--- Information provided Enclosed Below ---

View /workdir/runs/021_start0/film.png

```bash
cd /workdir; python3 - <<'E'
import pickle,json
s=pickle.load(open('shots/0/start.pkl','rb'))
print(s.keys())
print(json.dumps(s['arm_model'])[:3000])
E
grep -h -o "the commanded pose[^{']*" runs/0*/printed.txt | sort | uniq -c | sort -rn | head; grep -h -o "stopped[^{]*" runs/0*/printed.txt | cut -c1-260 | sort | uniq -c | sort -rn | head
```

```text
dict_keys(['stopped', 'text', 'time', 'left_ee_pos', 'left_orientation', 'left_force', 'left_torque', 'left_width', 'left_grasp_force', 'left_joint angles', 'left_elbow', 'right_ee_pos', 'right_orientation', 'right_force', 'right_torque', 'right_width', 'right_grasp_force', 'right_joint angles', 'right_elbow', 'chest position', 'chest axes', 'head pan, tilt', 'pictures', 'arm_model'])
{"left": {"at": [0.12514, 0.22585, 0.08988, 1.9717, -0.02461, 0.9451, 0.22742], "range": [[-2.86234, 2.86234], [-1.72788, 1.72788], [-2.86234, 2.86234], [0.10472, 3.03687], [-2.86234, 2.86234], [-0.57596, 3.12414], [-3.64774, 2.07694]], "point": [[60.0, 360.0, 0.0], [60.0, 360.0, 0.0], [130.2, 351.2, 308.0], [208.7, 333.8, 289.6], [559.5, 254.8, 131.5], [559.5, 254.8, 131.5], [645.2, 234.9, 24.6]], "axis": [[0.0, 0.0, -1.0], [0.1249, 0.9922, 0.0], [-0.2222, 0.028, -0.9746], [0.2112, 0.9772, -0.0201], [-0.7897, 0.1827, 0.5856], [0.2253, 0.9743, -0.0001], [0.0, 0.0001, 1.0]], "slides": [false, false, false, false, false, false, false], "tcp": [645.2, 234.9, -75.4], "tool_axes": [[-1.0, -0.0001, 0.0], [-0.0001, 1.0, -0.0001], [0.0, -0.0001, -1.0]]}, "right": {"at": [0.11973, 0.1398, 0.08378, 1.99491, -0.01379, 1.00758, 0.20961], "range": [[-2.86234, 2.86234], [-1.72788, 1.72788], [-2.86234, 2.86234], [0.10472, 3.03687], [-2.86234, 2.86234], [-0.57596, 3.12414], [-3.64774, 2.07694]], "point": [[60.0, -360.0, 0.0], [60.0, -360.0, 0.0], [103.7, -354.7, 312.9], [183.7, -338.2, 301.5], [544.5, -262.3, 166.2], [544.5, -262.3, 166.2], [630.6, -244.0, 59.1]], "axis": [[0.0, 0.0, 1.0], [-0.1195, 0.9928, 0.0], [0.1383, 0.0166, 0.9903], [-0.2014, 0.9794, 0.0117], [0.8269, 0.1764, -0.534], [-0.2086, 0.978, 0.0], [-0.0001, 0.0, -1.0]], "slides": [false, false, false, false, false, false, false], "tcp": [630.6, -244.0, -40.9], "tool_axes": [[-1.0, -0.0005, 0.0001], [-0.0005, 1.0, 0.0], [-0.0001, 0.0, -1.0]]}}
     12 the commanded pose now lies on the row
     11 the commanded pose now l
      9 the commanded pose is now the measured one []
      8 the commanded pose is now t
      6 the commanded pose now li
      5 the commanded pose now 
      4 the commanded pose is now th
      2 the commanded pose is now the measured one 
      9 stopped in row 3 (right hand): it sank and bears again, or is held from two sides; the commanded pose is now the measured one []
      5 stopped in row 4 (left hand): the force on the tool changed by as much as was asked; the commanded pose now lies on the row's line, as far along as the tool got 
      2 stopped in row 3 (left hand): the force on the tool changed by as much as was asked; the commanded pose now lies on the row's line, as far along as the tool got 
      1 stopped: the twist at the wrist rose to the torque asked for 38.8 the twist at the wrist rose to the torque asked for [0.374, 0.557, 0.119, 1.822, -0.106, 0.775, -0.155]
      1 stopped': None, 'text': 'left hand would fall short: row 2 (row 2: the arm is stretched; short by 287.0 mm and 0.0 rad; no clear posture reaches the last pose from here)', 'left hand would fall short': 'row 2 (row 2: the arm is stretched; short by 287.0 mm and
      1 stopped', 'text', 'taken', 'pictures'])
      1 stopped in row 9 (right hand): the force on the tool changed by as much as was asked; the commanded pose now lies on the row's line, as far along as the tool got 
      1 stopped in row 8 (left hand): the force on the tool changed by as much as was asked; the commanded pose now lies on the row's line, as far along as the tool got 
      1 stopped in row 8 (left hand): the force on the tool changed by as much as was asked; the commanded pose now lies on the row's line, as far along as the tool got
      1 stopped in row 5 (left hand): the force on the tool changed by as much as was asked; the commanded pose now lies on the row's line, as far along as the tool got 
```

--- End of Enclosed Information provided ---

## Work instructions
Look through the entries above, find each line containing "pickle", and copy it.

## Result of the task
import pickle,json
s=pickle.load(open('shots/0/start.pkl','rb'))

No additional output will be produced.